Back to beautiful Bude
This summer was my third time visiting Bude. It’s such a beautiful Cornish seaside town. The scenery is stunning, the sea is easy to get to and the people are wonderfully welcoming. Bude also holds a very special place in my heart for reasons that I’ll get to in a minute.
But first, Bude food.
I’m always keen to seek out the best and preferably most authentic places to get my mitts on some delicious foods, so before going anywhere, I tend to do a bit of research. It would also be criminal to visit Cornwall and not have a pasty or a cream tea.
Pengenna Pasties
They don’t call them Cornish pasties down there, obviously, just pasties. And what could be finer, delicious steak, potato, swede, onion and black pepper encased in flaky pastry. Pengenna has three shops: Bude, St Ives and Tintagel, and they make and sell between 300-700 traditional pasties every day in the Bude shop.
They also have a small cafe within the bakery if you prefer to sit in. You might even see them preparing and hand-crimping the pasties. It was a joy to watch, she looked as though she could have done it with her eyes closed, her hands knowing what to do intuitively.
The large pasties are LARGE and very filling, but really, really good and had that beautiful bit of slightly caramelised pastry around the bottom where the meat juices had leaked out.
The Barge for Cream Tea
I’m going to put it straight out there, but jam first on your scone is just wrong, wrong, wrong. They do it right in Devon with the clotted cream layer down first. But as they say, when in Rome or when in Cornwall, so I persevered with the jam on first.

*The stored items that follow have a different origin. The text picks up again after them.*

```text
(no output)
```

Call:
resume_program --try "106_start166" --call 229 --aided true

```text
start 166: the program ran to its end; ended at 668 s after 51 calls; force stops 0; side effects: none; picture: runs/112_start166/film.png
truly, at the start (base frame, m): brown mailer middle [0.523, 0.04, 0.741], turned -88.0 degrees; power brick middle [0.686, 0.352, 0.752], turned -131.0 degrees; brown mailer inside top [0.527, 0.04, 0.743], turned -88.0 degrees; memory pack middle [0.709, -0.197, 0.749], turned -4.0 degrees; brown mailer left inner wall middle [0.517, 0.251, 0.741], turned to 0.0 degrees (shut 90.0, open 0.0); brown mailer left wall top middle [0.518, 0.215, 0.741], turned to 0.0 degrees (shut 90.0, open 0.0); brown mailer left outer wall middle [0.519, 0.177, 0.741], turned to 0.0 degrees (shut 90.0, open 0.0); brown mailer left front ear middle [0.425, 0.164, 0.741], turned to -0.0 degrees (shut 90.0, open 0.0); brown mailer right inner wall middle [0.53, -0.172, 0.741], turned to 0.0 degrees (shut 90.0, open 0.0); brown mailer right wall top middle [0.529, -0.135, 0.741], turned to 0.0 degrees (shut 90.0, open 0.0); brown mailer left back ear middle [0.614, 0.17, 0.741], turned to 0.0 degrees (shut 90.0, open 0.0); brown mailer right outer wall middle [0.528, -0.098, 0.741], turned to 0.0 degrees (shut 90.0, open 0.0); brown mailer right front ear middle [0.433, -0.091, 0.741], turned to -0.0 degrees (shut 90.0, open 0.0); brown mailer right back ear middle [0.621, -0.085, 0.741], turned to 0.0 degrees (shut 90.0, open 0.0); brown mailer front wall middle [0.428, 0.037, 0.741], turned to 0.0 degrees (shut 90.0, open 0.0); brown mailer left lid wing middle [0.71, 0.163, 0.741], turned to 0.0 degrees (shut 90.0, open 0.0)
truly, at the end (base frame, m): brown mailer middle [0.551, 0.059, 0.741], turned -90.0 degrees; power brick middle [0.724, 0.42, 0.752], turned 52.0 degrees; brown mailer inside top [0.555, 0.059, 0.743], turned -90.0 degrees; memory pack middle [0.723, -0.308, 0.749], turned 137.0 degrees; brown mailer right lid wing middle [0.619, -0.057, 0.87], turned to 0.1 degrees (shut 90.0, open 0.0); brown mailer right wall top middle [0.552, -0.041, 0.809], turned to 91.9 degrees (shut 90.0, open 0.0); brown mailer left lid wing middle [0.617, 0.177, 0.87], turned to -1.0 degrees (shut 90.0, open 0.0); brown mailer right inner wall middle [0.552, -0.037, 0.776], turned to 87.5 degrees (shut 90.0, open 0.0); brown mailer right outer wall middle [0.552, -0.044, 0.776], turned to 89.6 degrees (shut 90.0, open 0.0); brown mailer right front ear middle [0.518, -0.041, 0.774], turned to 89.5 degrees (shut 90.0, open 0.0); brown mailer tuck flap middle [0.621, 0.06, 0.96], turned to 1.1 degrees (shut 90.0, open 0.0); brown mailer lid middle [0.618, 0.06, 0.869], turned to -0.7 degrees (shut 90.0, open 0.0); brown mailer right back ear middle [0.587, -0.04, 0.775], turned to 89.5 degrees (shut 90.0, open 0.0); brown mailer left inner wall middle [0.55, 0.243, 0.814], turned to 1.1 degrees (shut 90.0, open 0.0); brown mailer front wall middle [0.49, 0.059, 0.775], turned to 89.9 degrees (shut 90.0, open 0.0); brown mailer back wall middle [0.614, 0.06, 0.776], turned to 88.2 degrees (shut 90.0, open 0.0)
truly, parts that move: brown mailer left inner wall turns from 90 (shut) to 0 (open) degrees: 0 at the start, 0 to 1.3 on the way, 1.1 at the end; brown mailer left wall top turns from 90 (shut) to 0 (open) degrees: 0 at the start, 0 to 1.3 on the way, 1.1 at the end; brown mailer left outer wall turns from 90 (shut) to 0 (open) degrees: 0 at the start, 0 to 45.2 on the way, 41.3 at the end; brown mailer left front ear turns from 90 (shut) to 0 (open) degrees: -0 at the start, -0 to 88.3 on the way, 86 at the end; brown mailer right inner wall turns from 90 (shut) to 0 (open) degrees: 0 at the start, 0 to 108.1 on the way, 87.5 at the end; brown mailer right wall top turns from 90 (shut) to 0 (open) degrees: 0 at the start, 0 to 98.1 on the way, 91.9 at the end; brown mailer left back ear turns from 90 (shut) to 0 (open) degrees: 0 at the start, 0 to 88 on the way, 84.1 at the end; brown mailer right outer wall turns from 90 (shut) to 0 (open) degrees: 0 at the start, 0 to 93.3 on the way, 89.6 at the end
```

The Barge is moored on the canal near The Castle and serves lunches and afternoon or cream teas, with scones baked fresh daily. We had cream teas all round, served with sweet strawberry jam, Rhodda’s clotted cream and a pot of tea or coffee.
The scones were delicious, almost shortbread-like in texture on the edges, then soft and crumbly in the middle (making it difficult to spread the jam first, but I’ll forgive them).
For the record, I say scone as in gone, not scone as in cone, but let’s not go there!
La Bocca Pizza Kitchen
Not very traditionally Cornish, I’d agree, but definitely worth a mention. La Bocca is a small pizzeria on The Strand in Bude. When we went it was exceptionally busy and they were turning tables away. Victims of their own success. We were lucky to grab one of the last tables outside (brrrr) on the promise of moving inside as soon as a table was free.
The pizzas are prepared and cooked in their open kitchen for half a dozen or so tables, set up as simple seating and a bench-bar area.
The pizzas ranged from simple Margheritas up to more adventurous toppings. The bases of the pizzas were the showstopper for me. The bread was so good. The right level of chewy, crispy and risen around the edges. The toppings were tasty and plentiful. I had the Calabrese which had aubergines, courgettes, mozzarella and ‘nduja. I have never seen so much ‘nduja on a pizza and it was so spicy too. Worth noting that they also do takeaways.
What makes Bude so special
Aside from the scenery, being close to the sea and the intrinsic surf culture, Bude is special for me because it’s where I got married. Just me and him, plus our two kids in a covert ceremony in the town hall, the Parkhouse Centre. Minimal planning and minimal fuss, dressed in jeans and flipflops, with two ladies hijacked from the embroidery group to be our witnesses, we tied the knot on holiday in 2008.
That was the last time before this that we’d been to Bude, so we decided to pop back to the town hall to show the kids where it all happened as they didn’t really remember the day. Definitely not Millie anyway, as she was only a few months old at the time.
We should have left it as it was, a misty memory of our special day as the Parkhouse Centre sadly no longer does weddings. Apparently, the nearby and simply stunning Castle Bude is a much-prefered venue for a civil ceremony. Still, we felt compelled to take one last look at the room where we exchanged our vows those years previously.
What a disappointment. The room where I and he became we, is now just a plain old conference room complete with AV equipment and not the beautiful flower-laden venue that I remember. It’s safe to say that some doors are best left unopened.